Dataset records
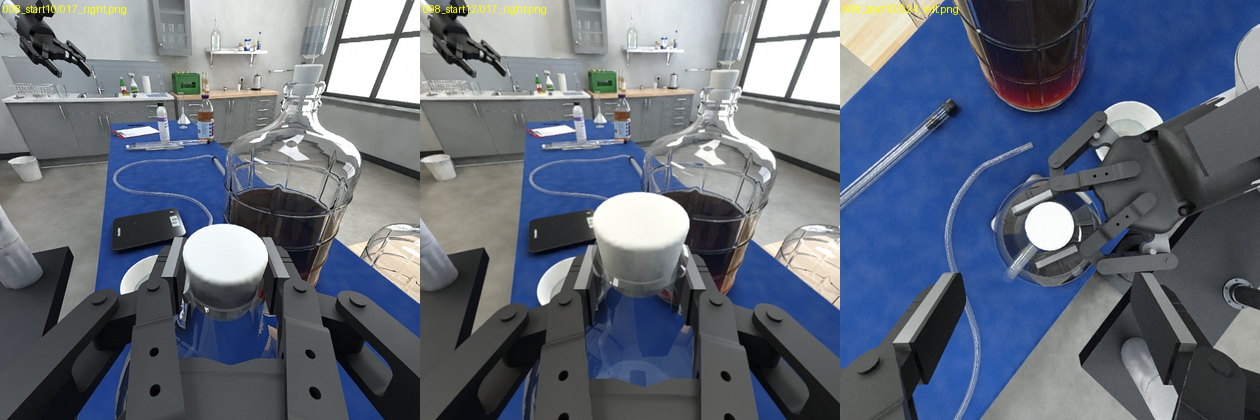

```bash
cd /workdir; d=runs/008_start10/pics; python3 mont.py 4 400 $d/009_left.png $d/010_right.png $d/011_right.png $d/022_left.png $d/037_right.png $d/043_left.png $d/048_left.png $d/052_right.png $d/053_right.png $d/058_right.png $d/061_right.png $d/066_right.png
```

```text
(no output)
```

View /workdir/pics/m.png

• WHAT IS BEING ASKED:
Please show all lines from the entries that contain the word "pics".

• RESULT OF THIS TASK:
cd /workdir; d=runs/008_start10/pics; python3 mont.py 4 400 $d/009_left.png $d/010_right.png $d/011_right.png $d/022_left.png $d/037_right.png $d/043_left.png $d/048_left.png $d/052_right.png $d/053_right.png $d/058_right.png $d/061_right.png $d/066_right.png
View /workdir/pics/m.png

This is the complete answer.